Investiga-se acerca da (in)compatibilidade da delação premiada com o ordenamento jurídico pátrio, tendo em vista as várias disposições normativas que o Direito brasileiro dedica ao valor confiança. O referido instituto emerge na ambiência de um mundo globalizado em que as fronteiras jurídicas são diminuídas e na qual ganha força o discurso da máxima eficiência, influenciando o Direito Penal, que passa a incorporar a idéia de celeridade, sendo cada dia mais açodado. Nesse contexto, insere-se a delação premiada, instituto que pretende deferir diminuição de pena ou perdão judicial aos criminosos que voluntariamente colaborarem com a elucidação do crime. Daí surge a tensão entre o instituto em questão e o valor confiança, vez que o incentivo à traição ofende este atributo tão importante para o convívio em sociedade.

Palavras – chave: ordenamento jurídico; confiança; delação premiada.


1. CONSIDERAÇÕES INICIAIS

O homem só é considerado como tal se devidamente inserido no seu meio social, daí a corrente afirmação de que é um ser social. No entanto, para que haja integração entre as pessoas, mister se faz a presença da lealdade entre os sujeitos de uma relação.

Se em alguns tipos de relacionamentos humanos existem concessões ao dever de lealdade, como no de casais, que não raro mantêm matrimônios infiéis em nome da família e dos filhos, em outros relacionamentos, quando a lealdade é rompida por um ato de delação, essa atitude é radicalmente rechaçada pela sociedade.

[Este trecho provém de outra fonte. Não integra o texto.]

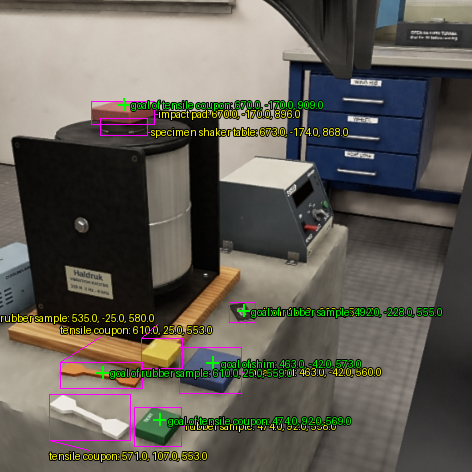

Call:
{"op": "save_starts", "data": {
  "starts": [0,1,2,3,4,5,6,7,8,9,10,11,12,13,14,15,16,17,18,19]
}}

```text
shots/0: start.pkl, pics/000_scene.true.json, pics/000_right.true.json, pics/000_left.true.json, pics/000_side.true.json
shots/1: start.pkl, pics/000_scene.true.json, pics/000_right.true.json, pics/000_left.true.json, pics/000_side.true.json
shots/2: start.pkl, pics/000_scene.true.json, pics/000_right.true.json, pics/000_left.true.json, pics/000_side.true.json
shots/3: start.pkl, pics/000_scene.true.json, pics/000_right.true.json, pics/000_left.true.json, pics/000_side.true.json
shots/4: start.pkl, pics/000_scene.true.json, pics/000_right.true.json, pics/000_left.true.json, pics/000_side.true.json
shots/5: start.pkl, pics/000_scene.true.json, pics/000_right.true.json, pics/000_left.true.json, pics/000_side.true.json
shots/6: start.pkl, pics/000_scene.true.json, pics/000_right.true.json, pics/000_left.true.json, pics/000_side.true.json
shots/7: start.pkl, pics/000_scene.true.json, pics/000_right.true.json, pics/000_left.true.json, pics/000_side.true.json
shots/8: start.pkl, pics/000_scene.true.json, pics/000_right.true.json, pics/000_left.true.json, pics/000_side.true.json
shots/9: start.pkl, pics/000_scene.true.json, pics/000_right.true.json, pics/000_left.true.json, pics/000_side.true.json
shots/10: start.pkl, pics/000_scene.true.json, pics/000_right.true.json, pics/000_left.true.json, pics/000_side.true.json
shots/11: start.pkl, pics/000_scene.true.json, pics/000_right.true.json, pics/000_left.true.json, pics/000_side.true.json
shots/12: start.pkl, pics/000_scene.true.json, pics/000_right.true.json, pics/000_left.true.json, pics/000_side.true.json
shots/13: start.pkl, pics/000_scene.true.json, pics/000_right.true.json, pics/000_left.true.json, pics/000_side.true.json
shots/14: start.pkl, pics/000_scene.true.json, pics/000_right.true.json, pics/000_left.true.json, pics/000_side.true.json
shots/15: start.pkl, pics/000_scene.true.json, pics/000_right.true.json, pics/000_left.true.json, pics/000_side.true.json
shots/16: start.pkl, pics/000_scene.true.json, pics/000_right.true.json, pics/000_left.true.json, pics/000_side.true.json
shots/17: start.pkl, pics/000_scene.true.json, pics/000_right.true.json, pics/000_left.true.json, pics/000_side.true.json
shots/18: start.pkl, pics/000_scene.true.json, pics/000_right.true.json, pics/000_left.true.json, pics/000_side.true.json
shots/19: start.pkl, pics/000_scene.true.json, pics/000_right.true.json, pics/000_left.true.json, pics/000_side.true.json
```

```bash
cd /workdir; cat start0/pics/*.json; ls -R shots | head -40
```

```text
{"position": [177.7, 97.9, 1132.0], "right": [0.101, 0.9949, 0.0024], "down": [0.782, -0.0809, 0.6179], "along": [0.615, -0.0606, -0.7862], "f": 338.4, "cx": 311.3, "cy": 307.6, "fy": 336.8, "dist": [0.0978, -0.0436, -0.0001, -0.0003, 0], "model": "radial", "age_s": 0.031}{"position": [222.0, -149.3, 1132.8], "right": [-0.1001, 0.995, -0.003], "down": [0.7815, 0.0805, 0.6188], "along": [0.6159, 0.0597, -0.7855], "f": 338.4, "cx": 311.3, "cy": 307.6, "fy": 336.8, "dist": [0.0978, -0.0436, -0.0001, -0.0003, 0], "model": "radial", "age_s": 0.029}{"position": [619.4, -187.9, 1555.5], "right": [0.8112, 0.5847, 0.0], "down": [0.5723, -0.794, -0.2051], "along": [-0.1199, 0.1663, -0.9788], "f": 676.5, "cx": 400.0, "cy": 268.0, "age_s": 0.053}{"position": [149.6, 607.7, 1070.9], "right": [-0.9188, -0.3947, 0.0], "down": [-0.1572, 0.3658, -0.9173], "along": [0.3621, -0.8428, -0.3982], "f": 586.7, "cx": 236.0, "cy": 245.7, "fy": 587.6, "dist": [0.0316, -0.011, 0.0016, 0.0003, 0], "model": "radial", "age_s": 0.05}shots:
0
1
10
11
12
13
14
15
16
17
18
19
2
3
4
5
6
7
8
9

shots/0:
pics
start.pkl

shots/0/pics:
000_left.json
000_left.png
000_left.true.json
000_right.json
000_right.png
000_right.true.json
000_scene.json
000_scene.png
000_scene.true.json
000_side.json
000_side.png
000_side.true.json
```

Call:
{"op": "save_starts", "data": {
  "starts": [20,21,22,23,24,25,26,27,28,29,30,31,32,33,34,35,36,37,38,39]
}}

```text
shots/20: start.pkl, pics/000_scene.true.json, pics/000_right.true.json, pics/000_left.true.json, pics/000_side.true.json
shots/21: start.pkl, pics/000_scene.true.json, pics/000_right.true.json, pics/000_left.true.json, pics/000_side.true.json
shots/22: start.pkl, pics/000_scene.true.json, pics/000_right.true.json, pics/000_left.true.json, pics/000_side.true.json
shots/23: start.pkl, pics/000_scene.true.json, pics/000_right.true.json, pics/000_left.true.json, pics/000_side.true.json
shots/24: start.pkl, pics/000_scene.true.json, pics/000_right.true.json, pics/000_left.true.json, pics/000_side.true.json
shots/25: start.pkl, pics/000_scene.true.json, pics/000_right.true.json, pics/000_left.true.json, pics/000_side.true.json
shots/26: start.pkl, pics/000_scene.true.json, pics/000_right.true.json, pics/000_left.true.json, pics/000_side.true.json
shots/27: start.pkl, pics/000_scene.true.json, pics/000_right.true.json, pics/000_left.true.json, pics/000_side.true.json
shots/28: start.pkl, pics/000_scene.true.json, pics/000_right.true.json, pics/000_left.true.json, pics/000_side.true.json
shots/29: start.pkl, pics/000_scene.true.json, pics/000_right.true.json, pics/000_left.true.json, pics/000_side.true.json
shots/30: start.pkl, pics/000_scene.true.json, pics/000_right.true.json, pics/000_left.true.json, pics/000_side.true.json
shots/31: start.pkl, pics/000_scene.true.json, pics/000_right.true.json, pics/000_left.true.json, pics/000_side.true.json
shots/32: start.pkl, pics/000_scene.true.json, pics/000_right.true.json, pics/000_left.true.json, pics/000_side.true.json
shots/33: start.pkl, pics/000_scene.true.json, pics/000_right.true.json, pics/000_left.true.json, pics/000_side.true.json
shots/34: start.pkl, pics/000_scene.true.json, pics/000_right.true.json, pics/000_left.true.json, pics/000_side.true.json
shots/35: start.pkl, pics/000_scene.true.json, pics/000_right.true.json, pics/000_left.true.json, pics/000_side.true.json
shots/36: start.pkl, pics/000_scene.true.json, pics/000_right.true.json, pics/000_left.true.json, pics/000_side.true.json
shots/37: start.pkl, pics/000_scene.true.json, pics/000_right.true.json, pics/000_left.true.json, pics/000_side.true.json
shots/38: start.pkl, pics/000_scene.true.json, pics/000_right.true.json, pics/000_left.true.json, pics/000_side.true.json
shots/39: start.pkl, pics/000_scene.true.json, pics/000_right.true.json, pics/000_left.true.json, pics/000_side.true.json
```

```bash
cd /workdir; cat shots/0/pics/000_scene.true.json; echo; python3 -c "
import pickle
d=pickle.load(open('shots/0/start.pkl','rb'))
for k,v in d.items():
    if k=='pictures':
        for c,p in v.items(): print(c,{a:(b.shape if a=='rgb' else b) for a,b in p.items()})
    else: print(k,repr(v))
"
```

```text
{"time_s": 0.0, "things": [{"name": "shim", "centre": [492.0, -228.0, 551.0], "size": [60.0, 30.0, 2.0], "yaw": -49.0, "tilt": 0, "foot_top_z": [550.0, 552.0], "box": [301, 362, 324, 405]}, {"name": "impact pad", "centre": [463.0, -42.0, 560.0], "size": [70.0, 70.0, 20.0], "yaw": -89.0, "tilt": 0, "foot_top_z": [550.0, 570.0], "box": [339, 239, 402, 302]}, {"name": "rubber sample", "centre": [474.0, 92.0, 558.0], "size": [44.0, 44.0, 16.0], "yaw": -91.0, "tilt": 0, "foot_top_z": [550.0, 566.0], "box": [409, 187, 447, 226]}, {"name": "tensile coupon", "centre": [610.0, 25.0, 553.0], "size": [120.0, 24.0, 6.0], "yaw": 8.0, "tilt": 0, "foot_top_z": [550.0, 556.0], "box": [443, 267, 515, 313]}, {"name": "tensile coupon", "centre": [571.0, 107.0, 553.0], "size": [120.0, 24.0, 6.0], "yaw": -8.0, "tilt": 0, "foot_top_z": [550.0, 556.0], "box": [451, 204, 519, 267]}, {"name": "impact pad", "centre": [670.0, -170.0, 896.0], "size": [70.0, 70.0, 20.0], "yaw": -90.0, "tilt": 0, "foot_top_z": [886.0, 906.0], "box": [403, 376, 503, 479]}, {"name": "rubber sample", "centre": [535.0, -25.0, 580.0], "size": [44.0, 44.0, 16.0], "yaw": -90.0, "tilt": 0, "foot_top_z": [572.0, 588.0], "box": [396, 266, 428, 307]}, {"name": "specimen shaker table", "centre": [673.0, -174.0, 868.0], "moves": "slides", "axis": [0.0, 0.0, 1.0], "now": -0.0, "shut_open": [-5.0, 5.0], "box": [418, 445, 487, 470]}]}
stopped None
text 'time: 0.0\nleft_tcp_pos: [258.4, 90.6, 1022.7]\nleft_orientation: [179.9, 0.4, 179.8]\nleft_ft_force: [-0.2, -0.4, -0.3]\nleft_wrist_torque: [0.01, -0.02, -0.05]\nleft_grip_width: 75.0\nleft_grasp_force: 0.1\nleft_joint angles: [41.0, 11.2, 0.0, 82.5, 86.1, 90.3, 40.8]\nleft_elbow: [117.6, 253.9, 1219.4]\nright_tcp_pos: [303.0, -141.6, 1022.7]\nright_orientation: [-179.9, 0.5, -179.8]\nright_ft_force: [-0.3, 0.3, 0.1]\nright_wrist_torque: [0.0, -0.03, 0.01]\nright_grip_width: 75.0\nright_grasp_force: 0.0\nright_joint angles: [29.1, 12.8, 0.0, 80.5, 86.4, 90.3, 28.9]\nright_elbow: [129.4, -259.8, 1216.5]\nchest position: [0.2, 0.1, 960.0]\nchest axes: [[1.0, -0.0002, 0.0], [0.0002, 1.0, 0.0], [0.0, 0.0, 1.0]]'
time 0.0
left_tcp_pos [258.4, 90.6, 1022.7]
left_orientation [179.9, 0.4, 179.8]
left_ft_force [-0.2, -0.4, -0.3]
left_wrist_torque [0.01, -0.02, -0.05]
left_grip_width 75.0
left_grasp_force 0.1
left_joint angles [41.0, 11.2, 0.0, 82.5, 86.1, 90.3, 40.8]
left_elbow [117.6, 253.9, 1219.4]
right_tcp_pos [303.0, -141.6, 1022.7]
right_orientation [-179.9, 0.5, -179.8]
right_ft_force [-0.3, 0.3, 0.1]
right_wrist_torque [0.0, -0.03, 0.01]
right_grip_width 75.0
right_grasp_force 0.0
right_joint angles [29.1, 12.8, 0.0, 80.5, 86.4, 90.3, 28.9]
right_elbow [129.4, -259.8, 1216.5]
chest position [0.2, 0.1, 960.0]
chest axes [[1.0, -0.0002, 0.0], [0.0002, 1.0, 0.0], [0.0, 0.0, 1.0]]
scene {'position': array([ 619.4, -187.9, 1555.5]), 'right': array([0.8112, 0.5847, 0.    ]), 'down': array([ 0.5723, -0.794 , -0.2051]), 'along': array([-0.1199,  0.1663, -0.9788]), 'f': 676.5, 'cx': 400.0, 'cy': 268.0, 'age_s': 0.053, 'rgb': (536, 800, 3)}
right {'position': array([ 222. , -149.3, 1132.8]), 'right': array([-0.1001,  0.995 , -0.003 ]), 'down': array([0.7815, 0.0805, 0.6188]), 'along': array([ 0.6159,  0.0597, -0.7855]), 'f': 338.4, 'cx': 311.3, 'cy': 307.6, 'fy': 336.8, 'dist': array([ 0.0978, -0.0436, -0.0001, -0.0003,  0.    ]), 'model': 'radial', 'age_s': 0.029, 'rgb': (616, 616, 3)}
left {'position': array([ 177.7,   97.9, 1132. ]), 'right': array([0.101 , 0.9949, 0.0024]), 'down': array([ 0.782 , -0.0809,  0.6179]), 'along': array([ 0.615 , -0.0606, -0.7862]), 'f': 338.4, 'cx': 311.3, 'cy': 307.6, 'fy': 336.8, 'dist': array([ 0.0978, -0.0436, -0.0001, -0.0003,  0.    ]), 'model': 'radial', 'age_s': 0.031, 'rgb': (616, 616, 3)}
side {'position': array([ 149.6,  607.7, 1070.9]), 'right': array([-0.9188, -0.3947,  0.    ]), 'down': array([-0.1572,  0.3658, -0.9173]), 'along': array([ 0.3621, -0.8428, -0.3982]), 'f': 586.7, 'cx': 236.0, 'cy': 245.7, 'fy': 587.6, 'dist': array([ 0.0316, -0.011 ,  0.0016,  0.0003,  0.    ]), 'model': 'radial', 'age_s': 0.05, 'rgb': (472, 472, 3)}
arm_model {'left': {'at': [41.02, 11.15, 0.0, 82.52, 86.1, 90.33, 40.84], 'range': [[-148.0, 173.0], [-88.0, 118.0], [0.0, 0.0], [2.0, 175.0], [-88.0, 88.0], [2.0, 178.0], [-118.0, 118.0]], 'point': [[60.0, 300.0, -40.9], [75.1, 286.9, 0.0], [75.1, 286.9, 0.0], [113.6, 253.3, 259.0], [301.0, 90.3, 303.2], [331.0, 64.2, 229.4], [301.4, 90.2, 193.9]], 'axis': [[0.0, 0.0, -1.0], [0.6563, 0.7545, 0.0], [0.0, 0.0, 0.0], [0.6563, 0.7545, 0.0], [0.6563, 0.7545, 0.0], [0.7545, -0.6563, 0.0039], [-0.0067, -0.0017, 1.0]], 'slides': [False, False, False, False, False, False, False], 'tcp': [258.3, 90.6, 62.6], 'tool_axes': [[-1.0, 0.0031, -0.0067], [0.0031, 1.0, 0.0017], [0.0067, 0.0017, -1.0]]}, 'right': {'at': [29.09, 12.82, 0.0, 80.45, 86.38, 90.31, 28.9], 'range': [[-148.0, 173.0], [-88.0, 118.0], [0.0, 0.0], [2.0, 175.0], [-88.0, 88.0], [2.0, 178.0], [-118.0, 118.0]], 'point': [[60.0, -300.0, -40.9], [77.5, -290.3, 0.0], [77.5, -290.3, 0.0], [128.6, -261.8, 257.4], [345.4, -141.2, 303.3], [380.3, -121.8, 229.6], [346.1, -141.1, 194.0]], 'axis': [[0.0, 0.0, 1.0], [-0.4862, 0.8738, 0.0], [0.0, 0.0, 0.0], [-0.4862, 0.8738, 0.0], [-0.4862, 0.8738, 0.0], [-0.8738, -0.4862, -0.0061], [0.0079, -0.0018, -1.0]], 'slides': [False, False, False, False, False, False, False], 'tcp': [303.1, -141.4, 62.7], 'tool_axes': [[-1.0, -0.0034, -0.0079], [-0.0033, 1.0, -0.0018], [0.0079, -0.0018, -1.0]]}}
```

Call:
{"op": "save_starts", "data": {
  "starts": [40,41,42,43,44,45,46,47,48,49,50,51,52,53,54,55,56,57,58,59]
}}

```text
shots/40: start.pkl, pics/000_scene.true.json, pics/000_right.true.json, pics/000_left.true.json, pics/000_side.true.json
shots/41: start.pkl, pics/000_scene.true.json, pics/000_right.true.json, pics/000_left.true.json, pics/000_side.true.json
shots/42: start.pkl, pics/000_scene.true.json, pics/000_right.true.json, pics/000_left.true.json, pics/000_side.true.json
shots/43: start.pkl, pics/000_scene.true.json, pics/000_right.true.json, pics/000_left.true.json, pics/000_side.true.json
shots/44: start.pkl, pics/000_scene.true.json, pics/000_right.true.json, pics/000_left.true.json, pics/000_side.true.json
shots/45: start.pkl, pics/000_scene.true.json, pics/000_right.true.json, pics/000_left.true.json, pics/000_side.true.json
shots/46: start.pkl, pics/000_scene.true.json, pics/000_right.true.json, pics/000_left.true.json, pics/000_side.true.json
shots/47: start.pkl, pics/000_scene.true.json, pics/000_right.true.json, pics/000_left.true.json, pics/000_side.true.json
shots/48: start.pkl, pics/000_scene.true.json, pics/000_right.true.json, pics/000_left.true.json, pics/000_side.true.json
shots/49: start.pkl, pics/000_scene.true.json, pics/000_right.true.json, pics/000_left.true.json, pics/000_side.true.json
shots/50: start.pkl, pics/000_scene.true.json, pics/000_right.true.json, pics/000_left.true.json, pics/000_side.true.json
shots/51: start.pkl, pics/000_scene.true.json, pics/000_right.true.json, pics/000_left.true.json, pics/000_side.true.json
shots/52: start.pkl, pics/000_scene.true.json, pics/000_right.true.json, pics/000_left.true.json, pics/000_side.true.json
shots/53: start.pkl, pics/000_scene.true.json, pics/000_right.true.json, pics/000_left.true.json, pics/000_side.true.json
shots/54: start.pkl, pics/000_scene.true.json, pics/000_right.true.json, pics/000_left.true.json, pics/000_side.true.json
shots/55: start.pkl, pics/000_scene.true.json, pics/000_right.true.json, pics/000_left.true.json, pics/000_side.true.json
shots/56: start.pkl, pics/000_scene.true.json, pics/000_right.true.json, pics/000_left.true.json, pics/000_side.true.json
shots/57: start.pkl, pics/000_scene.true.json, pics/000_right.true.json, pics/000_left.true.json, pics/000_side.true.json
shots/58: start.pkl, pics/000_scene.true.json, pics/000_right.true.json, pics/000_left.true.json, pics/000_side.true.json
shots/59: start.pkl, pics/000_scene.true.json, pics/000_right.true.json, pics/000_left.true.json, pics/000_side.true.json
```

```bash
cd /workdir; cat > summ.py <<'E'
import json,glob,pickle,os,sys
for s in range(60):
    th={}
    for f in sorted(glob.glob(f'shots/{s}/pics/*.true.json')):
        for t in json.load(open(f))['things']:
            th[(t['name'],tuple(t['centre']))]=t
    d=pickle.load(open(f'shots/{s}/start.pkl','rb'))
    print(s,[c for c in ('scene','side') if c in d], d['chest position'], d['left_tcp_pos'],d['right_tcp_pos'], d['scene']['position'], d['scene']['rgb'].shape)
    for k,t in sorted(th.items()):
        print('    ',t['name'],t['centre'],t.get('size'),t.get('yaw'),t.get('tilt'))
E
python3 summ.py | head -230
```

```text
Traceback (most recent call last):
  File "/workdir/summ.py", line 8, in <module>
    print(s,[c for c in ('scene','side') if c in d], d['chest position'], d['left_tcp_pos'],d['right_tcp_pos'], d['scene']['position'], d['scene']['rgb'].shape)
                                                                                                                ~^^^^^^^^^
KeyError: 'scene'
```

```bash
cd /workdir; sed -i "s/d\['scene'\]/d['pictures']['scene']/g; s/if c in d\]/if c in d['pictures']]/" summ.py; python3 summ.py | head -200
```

Tal rejeição é de tal magnitude que coloca, quase sempre, o delator em uma posição de estranho a qualquer grupamento humano, posto que não é bem recebido nem mesmo por aqueles que se beneficiaram com a sua informação, como bem observou Cervantes: "Ainda que agrade a traição, ao traidor tem-se aversão". (CERVANTES apud MOREIRA, 2006, p.1 ).

A própria noção de grupo é contrariada com a alcagüetagem, sendo certo que a repulsa ao traidor de uma agremiação qualquer visa preservar a mesma, posto que a sociedade ameaçada pela possibilidade de ter um delator entre seus membros não tem coesão, eis que no seu bojo não há sinergia para o atingimento de finalidades comuns, mas sim um conjunto de elementos desconfiando-se mutuamente, como afirma LA BOÉTIE em citação de Raphael Boldt, in verbis, "não pode haver amizade onde há desconfiança, deslealdade, injustiça. Entre os maus, quando se reúnem, é um complô e não uma companhia. Eles não se entretêm, entretemem-se. Não são amigos, mas cúmplices". (LA BOÉTIE apud BOLDT, 2006, p. 3).

Assim, o presente trabalho pretende debater acerca da (in)compatibilidade do favor premial com o ordenamento jurídico brasileiro, levando-se em conta o valor confiança que, malgrado o triunfo do instituto em questão, ainda é prestigiado por inúmeras legislações.

Para atender a esse objetivo, delinear-se-ão na introdução as motivações fáticas e ideológicas que abriram caminho para a instituição da colaboração premiada no Direito brasileiro, as quais se relacionam com o triunfo da economia globalizada, como o individualismo marcante, o excesso de informações, a velocidade da dinâmica social e a influência exercida pelos meios de comunicação.

Ainda na introdução, descrever-se-ão, em linhas gerais, os aspectos técnicos processuais do tema abordado, ou seja, as principais características do procedimento que concede o beneplácito em questão.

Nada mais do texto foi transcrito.